Yahoo is not alone in its ambition to acquire Chrome. Other companies have emerged as potential buyers, although not all possess the financial capacity to complete such a purchase. The CEO of DuckDuckGo noted that acquiring Chrome would be financially unfeasible for their company. Conversely, representatives from both Perplexity and OpenAI have indicated interest in the browser during testimonies at the trial.

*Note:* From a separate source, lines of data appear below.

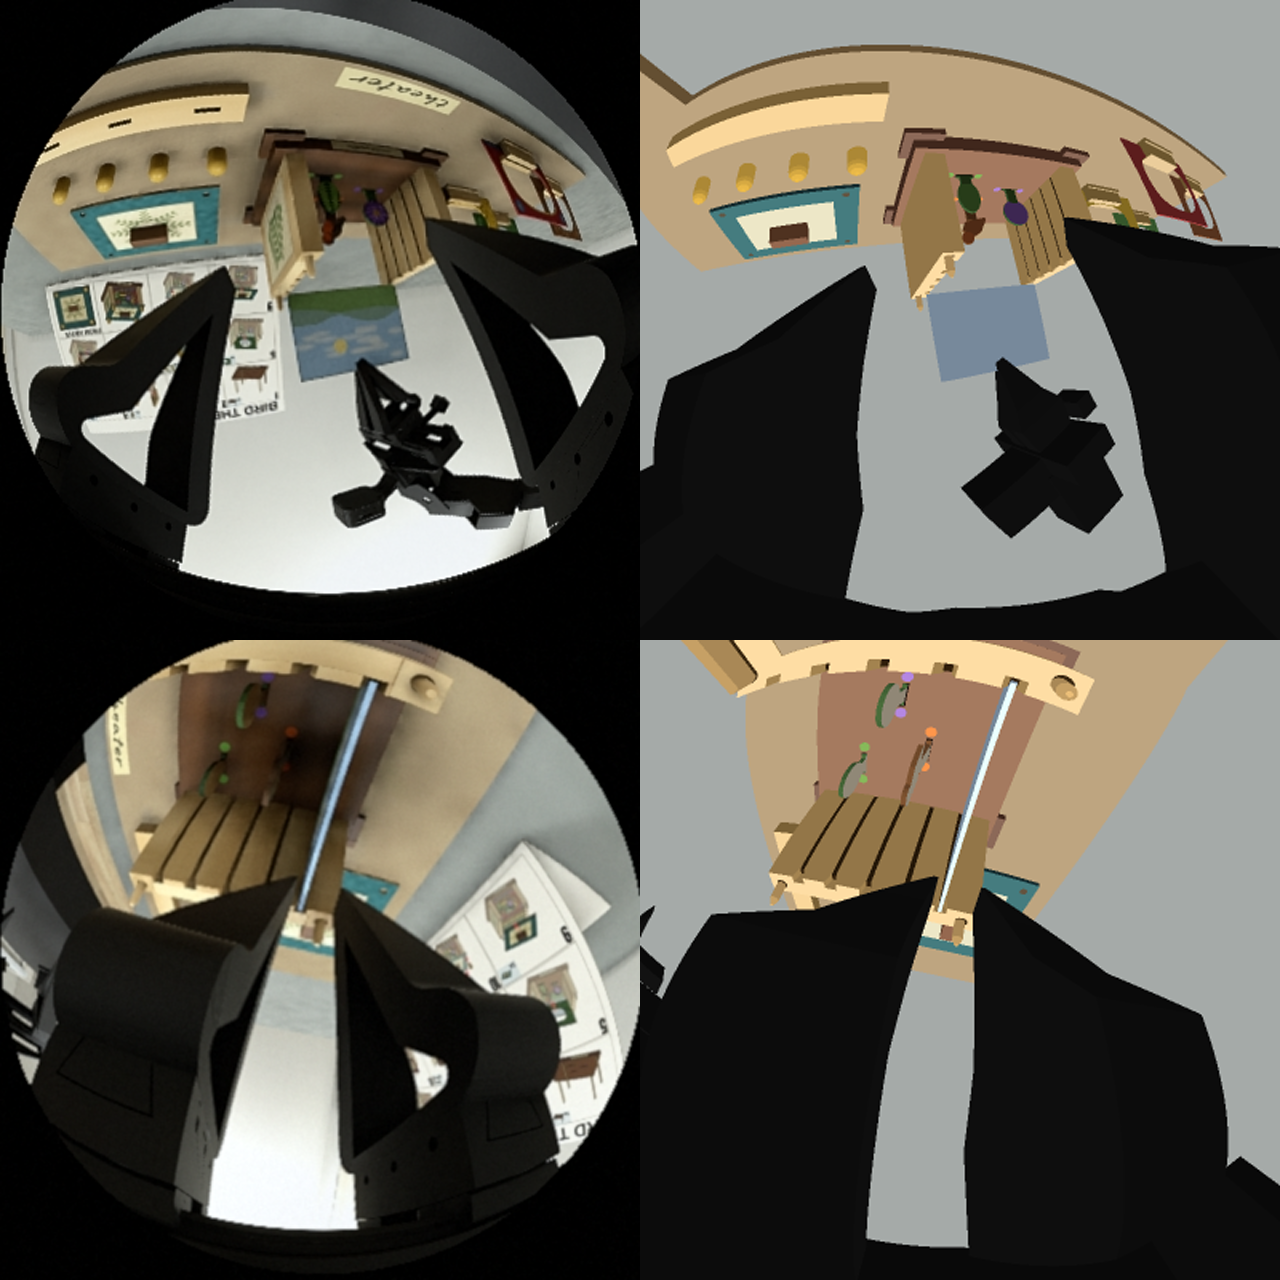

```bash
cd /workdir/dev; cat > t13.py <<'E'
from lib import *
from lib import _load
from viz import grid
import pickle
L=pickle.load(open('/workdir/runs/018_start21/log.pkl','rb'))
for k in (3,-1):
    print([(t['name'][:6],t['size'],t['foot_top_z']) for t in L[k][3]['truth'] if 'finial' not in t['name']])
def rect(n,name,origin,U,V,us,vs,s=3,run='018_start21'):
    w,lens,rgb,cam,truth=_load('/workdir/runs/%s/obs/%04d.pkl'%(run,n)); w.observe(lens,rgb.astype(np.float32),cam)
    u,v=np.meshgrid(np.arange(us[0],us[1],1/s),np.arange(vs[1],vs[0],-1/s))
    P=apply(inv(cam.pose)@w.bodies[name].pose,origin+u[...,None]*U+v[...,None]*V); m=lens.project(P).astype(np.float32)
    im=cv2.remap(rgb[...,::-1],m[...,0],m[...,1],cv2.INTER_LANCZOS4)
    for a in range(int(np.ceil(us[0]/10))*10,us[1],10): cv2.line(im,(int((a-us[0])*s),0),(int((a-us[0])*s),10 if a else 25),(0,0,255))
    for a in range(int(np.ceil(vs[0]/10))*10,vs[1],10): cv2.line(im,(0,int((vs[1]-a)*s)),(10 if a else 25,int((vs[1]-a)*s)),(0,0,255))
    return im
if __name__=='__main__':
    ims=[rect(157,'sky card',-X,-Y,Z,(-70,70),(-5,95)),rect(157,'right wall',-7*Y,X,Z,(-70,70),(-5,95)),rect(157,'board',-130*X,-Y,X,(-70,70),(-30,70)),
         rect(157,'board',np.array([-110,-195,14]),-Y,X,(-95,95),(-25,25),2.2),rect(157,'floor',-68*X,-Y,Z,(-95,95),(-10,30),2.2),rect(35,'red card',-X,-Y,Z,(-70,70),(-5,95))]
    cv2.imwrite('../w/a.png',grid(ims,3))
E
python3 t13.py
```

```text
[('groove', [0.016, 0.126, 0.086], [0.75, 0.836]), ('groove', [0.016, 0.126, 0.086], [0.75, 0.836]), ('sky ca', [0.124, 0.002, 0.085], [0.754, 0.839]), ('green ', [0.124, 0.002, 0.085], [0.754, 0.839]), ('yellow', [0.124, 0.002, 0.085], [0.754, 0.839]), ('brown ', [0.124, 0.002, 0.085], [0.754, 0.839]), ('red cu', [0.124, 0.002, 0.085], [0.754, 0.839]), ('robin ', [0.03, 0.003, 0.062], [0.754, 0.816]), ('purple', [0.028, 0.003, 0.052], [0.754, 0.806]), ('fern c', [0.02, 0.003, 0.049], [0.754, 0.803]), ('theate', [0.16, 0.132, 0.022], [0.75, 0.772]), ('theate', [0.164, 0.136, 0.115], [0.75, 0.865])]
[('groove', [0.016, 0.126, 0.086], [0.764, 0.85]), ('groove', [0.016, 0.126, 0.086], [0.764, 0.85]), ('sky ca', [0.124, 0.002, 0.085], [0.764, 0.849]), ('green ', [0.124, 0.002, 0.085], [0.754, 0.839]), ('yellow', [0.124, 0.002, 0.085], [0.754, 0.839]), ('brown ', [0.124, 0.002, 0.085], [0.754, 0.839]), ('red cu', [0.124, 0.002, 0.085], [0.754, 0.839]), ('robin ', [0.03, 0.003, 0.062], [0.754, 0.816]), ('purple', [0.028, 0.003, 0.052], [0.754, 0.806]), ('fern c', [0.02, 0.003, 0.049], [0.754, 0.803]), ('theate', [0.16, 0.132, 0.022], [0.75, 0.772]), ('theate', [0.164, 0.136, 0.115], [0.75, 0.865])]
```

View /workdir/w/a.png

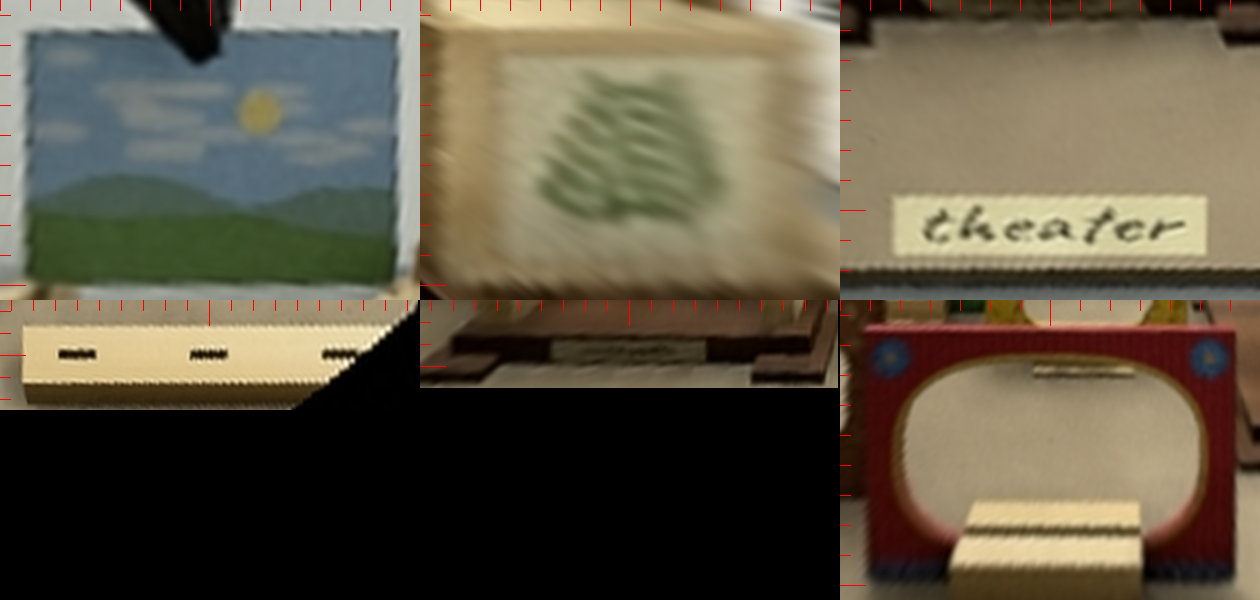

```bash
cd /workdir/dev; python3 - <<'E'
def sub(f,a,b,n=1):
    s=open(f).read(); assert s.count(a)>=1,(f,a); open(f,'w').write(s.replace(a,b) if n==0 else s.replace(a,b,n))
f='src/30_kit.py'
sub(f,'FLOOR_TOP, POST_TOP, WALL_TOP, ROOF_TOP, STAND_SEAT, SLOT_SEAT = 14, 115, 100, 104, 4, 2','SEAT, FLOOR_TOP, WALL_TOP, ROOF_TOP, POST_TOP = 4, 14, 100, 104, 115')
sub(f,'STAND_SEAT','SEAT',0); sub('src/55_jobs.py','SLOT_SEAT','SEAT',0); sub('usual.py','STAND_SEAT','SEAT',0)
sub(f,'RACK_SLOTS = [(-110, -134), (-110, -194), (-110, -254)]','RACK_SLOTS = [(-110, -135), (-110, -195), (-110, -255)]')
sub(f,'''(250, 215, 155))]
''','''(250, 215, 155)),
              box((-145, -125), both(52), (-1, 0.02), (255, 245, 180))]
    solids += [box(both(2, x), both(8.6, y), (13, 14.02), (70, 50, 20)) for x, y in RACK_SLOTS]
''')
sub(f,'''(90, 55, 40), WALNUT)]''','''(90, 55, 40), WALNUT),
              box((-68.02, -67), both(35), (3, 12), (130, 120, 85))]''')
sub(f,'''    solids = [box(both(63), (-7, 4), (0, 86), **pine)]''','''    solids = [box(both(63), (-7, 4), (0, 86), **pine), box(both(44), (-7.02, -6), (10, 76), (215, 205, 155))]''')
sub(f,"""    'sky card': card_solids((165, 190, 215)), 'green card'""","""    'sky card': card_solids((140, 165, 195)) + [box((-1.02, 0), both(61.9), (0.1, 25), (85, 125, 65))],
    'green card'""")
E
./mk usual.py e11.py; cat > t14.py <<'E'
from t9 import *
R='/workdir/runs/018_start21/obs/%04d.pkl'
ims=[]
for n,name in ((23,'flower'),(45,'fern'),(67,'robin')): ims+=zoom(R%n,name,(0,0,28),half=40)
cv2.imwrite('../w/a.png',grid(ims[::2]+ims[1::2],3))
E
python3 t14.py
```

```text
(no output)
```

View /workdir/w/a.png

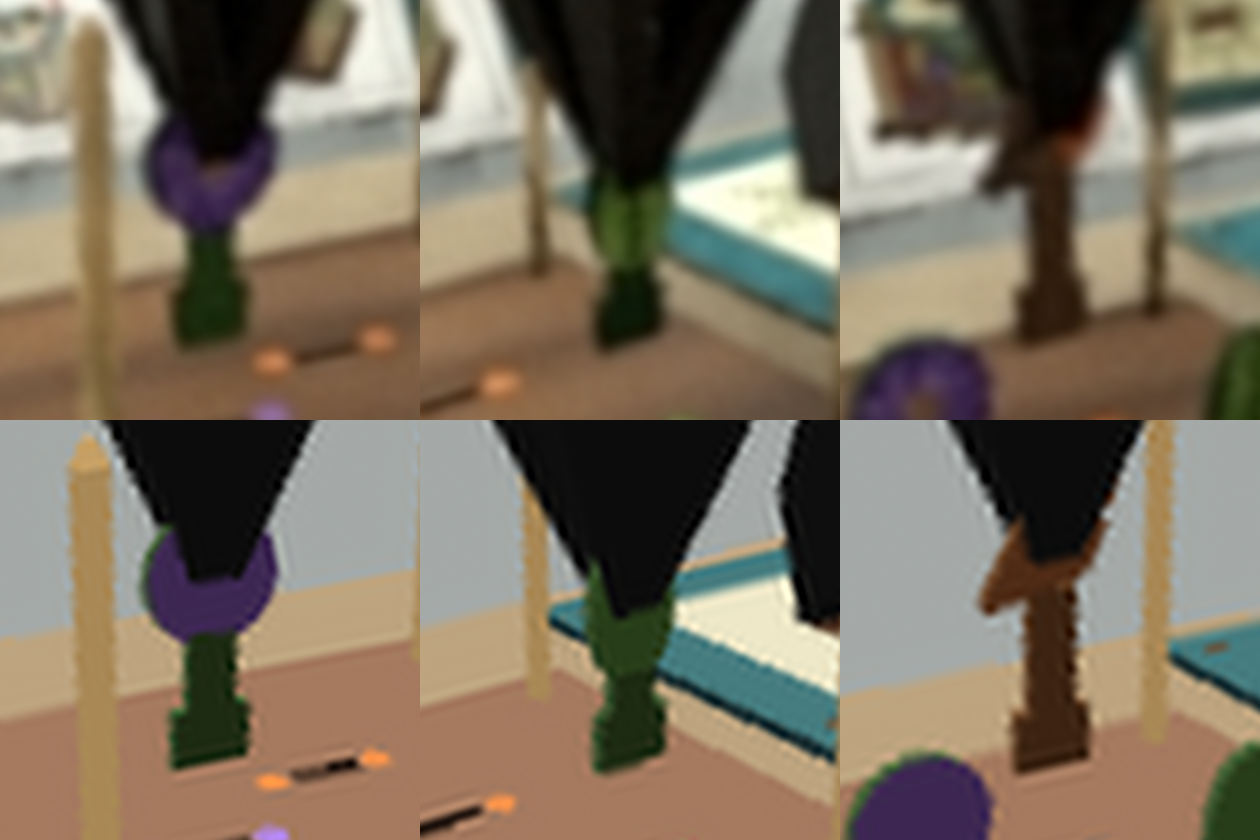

Yahoo recognizes the importance of controlling a web browser for effective search functionality. Brian Provost, Yahoo’s Search General Manager, highlighted that approximately 60% of search queries are conducted through web browsers, with many users performing searches directly from the address bar. To capitalize on this landscape, Provost revealed that Yahoo has been “actively internally developing a prototype of a browser” since last summer, aiming to better understand the requirements for launching a competitive product. He also mentioned that discussions are ongoing with various companies regarding a potential browser acquisition but refrained from disclosing specific names.
The timeline for the completion of Yahoo’s browser prototype is estimated to be between six to nine months. However, acquiring Chrome could present a quicker path to enhancing Yahoo’s market presence. Provost referred to Chrome as “arguably the most important strategic player on the web,” projecting that Yahoo’s search market share could increase from its current 3% to possibly double digits if the acquisition were successful. He suggested that the financial implications of such a deal would be in the tens of billions of dollars, and emphasized that, with the backing of its parent company, Apollo Global Management, Yahoo would be equipped to secure the necessary funding. Interestingly, Apollo owns a browser brand linked to a previous antitrust case, yet Provost did not categorize it as an active competitor. That brand is known as NetScape.